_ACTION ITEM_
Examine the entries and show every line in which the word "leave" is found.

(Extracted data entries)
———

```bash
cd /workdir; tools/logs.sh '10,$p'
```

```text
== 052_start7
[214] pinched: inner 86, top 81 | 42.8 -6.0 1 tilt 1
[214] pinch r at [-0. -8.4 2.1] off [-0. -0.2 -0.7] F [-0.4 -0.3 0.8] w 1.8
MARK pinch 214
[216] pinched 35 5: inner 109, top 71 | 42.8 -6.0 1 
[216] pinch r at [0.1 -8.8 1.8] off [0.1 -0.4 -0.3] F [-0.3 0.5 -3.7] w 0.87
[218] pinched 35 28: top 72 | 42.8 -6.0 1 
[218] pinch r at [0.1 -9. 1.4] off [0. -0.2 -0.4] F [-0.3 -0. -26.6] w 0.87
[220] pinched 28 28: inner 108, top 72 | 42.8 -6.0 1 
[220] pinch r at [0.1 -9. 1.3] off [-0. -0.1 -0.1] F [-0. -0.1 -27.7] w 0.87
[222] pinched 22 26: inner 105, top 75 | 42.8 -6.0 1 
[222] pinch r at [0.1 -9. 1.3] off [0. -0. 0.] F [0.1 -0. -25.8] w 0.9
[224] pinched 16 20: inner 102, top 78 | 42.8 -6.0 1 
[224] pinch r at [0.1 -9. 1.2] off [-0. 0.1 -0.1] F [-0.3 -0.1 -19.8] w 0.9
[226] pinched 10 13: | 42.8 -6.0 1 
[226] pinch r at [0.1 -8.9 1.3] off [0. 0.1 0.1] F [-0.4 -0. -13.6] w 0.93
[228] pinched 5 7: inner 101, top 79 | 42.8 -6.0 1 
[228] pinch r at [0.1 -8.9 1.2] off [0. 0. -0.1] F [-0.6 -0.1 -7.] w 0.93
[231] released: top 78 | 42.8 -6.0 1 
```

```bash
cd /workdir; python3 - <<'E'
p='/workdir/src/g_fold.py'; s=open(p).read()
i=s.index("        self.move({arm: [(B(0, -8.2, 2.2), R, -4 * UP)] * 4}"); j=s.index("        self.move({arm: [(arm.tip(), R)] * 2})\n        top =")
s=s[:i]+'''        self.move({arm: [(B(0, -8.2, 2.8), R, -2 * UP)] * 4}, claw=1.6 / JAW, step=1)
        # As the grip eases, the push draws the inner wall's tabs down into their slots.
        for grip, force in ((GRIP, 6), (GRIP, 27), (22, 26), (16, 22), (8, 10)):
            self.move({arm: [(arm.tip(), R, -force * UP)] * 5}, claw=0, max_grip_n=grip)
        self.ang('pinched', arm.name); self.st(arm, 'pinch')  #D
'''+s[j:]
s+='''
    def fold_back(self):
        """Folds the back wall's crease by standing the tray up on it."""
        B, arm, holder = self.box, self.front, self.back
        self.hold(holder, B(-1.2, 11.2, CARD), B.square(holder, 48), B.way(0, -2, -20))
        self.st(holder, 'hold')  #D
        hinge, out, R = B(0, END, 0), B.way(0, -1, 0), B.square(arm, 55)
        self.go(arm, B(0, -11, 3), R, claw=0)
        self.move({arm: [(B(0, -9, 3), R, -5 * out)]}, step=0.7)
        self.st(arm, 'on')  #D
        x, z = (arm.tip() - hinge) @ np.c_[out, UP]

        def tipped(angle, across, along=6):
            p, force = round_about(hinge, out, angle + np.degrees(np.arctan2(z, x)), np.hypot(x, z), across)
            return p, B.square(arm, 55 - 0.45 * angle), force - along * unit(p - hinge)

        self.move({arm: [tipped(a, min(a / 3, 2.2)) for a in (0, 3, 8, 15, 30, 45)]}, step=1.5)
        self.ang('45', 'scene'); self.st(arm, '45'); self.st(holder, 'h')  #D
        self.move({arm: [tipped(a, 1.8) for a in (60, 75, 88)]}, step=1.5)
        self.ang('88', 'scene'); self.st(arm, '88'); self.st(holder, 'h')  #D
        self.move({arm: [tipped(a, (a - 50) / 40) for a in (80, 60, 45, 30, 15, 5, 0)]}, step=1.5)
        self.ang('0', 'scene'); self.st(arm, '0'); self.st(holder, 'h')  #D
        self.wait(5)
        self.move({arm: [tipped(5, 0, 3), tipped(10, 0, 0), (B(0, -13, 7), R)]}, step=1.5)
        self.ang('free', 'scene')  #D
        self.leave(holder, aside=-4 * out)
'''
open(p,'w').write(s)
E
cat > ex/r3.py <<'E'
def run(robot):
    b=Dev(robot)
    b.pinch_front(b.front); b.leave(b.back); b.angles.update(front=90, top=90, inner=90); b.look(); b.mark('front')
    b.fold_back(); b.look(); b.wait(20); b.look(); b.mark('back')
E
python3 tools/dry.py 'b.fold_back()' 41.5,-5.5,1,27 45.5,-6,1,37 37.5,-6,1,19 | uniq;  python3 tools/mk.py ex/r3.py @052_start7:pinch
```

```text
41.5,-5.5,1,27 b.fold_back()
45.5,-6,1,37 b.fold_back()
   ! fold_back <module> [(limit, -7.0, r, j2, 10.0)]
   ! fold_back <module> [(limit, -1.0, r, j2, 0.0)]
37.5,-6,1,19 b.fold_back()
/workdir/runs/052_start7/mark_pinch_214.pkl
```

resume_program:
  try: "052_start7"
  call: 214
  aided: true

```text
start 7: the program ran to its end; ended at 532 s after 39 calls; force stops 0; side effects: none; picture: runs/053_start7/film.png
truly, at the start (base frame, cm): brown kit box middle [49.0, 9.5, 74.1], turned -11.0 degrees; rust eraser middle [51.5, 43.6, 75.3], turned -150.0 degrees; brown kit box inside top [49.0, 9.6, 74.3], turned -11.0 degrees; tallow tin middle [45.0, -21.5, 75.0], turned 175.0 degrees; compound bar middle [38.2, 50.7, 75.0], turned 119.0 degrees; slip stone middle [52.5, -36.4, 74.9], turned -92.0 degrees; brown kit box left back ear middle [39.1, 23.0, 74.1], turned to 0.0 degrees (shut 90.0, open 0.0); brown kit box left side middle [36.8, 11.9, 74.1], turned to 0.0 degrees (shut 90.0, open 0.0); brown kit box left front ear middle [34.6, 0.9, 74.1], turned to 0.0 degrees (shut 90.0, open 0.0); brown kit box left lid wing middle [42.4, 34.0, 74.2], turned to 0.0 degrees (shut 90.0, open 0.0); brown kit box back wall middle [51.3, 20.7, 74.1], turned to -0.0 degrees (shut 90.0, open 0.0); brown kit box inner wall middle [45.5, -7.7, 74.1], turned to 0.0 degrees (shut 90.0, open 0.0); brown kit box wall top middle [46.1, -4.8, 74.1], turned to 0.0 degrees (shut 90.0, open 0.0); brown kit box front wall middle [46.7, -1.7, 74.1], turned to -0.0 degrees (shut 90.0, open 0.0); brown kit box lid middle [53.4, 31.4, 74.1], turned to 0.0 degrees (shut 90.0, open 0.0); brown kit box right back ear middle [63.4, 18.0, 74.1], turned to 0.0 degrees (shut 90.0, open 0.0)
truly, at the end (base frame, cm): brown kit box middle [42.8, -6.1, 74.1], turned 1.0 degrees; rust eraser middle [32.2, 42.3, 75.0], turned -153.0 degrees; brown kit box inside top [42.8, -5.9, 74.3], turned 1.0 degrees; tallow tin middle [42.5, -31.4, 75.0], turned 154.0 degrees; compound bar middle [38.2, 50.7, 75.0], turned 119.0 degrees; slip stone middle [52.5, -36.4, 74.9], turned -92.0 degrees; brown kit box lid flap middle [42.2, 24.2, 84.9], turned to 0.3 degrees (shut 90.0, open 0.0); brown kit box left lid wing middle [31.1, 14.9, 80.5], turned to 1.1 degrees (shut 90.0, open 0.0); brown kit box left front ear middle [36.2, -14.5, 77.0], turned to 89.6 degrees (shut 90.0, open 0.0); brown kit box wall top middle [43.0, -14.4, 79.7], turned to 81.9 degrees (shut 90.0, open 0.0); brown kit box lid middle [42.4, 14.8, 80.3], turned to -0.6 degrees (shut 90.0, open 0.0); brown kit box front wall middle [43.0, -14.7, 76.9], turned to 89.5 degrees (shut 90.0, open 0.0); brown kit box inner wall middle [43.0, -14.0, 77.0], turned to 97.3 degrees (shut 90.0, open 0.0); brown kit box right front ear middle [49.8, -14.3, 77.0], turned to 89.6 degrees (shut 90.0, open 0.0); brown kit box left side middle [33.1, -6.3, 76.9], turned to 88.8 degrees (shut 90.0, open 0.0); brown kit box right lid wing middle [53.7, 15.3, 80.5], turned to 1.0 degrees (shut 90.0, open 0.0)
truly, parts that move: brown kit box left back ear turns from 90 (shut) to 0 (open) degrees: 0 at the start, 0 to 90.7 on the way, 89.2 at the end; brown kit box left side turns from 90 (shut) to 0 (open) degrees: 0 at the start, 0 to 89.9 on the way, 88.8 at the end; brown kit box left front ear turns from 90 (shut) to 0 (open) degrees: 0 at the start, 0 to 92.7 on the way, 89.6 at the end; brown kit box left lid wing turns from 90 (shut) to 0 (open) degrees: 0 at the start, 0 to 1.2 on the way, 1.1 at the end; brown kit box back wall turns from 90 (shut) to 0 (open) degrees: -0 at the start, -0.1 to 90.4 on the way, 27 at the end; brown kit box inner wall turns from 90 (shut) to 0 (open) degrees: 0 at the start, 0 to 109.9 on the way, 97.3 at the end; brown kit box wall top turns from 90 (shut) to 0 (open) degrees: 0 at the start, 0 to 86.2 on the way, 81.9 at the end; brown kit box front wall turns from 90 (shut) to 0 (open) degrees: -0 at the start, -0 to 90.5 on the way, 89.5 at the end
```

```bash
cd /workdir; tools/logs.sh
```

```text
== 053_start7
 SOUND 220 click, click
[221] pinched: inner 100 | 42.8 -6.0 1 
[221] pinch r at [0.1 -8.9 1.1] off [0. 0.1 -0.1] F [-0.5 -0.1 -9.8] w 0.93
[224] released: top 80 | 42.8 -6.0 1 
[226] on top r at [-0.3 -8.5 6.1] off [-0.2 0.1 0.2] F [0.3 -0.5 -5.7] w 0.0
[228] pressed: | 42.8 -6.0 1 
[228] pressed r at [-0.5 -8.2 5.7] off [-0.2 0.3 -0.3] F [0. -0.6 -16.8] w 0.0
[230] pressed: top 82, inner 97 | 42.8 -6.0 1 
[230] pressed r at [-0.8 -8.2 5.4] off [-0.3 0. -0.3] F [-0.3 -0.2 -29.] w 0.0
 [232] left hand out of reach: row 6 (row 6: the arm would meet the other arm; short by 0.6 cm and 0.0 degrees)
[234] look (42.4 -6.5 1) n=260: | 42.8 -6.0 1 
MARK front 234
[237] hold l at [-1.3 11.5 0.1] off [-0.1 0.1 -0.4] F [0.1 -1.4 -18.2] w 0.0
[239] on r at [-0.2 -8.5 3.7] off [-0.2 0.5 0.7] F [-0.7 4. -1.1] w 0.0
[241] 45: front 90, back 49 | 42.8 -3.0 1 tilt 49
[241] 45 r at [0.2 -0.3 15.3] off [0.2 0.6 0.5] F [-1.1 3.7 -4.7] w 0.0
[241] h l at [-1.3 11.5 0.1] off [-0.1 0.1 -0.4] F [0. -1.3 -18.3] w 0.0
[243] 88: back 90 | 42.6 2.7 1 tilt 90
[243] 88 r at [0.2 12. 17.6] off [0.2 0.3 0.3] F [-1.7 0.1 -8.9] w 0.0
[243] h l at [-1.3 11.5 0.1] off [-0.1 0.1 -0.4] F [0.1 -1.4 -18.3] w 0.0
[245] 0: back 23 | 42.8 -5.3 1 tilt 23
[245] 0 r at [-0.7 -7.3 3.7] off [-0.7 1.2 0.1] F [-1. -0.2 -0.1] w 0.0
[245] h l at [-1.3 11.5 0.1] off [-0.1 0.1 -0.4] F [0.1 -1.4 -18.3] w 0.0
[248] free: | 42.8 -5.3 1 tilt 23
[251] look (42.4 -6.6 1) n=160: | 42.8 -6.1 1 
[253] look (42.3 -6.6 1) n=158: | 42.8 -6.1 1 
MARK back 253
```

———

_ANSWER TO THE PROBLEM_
        self.leave(holder, aside=-4 * out)
    b.pinch_front(b.front); b.leave(b.back); b.angles.update(front=90, top=90, inner=90); b.look(); b.mark('front')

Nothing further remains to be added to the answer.